Lo specchio: il capolavoro di Tarkovskij su memoria, passato, e identità

lo specchio locandina del film

Lo Specchio

Titolo originale: Zerkalo

Anno1975

Paese di produzione: Russia (URSS)

ProduzioneMosfilm

DistribuzioneItalnoleggio CinematograficoGeneral Video (ITA)

Durata: 1 hr 47 min

RegiaAndreij Tarkovskij

SceneggiaturaAleksandr Misharin, Arseniy Tarkovskiy, Andreij Tarkovskij,

Montaggio: Lyudmila Feyginova

DopGeorgi Rerberg

MusicheEduard Artemev

Attori: Margarita TerekhovaOleg YankovskiyFilipp YankovskiyIgnat DaniltsevNikolay GrinkoAlla DemidovaAnatoliy Solonitsyn

Trailer russo de Lo Specchio

Trama de Lo Specchio

Lo specchio è la non-storia (o meglio, la narrazione da un punto di vista strettamente personale) della vita di Aleksei, uomo di quarant’anni sul letto di morte. Avvolto tra le coperte del letto dov’è costretto, la mente di Aleksei procede a slalom tra i momenti del suo passato, tirando un filo conduttore tra le fasi più significative della sua permanenza sulla terra. Guerra, conflitti famigliari, e filmati d’archivio si mescolano per creare il ritratto cubista di un essere umano, e ne enfatizzano la presenza nel tempo ancor prima che nello spazio. E chi questo ritratto dipinge è il voice-over di Aleksei stesso (Innokentiy Smoktunovskiy), unica presenza infallibile tra i flutti dei rivolgimenti identitari che compongono il Tetris del film.

Recensione de Lo Specchio

Se siete di quelli che, ogni volta che i vostri amici vi propongono di passare il weekend chiusi in casa, sommersi di popcorn stantii, a visionare oscuri film russi, storcono il naso immaginando interminabili ore di noia nella forma d’inquadrature mortalmente immobili e bradicardici ritmi narrativi, be’, fareste meglio a ricredervi. Perché i film russi sono avventurosi, emozionanti, e coinvolgenti.
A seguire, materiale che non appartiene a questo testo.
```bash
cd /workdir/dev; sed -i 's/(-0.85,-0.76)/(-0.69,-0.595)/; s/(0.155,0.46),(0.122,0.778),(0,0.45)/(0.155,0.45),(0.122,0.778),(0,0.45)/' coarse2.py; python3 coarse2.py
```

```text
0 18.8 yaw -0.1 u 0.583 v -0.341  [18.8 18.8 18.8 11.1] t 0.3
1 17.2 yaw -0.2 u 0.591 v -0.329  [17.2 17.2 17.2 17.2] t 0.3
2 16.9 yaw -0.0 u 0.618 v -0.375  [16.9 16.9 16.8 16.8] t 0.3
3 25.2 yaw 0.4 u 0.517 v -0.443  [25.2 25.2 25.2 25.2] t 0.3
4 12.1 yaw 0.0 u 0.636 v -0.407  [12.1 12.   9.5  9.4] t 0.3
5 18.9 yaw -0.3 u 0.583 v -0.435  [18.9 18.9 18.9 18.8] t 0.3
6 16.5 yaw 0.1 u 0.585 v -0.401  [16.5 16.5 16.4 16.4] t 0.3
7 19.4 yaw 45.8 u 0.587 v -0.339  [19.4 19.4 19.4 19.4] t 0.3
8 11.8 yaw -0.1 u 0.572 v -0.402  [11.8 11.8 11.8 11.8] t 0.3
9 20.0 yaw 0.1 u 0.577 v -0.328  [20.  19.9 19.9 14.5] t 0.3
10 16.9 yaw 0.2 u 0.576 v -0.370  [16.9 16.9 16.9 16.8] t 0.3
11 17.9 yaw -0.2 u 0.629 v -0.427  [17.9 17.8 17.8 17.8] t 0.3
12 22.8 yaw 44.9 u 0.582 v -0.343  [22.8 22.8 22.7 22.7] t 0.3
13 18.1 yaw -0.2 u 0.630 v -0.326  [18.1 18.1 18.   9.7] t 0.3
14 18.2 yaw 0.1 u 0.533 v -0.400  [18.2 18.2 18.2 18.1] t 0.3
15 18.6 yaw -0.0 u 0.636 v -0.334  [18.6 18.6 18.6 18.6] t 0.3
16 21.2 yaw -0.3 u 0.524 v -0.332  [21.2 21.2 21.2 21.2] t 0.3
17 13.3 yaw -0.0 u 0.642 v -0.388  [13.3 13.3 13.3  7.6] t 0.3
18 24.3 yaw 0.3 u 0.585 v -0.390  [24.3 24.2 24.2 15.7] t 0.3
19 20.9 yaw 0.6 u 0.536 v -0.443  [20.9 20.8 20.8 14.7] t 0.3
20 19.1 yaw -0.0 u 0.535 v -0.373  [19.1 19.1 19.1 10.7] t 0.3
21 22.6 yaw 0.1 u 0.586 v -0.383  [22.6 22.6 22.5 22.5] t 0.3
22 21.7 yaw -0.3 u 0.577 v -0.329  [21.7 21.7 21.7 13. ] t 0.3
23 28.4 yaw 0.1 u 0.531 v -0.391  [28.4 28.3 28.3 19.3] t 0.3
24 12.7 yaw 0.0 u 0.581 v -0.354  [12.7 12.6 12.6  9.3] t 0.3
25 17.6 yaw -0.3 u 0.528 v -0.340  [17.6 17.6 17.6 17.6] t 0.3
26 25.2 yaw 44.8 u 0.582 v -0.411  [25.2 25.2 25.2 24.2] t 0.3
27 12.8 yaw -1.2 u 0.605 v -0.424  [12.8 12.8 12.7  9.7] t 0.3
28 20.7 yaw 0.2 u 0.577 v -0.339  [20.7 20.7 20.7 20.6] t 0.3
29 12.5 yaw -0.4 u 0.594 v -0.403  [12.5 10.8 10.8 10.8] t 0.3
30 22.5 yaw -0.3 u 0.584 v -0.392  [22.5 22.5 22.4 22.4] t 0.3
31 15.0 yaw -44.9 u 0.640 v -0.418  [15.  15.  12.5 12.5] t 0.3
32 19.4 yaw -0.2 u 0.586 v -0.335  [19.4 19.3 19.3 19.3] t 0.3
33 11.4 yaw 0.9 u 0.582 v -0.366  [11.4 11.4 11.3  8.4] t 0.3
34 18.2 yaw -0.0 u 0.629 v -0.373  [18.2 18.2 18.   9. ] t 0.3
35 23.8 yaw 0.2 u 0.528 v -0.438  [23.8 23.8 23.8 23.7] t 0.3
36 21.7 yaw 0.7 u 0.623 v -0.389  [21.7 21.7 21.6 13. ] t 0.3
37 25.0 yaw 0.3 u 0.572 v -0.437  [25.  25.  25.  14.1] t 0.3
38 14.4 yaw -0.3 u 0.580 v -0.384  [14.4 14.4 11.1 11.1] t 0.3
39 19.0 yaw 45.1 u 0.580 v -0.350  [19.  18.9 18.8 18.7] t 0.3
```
Specie se a firma di registi osannati da individui occhialuti nei cineforum del venerdì sera. E Lo specchio (Zerkalo, 1975), di Andrej Tarkovskij, ne è la prova.

Tarkovskij lavora infatti per creare un caleidoscopio di sovrapposizioni visive e mentali. Come un mastro vetraio, il regista, che della pellicola è anche sceneggiatore, crea una comunicazione afasica, che corre sulla linea della metafora e balza senza preavviso da un luogo temporale all’altro. Il risultato sono identità scambiate, attori che interpretano più personaggi, e la creazione di memorie attraverso l’immaginazione e l’impersonificazione. Aleksei non ha vissuto tutti gli eventi presentati in prima persona. Eppure, le vite degli altri sono diventate parte integrante del suo essere. Per dirla con Bergson, filosofo e autore di Materia e memoria, un individuo è la sua carne; ma i rapporti tra il corpo e il tempo sono polifonici, multidirezionali, e, in ultima analisi, non procedono secondo una gerarchia predefinita. Questo il motivo per cui Proust potè far scaturire blocchi di pagine de Alla ricerca del tempo perduto dal morso di una madeleine. Questo il motivo del racconto rapsodico che Aleksei dà di sé.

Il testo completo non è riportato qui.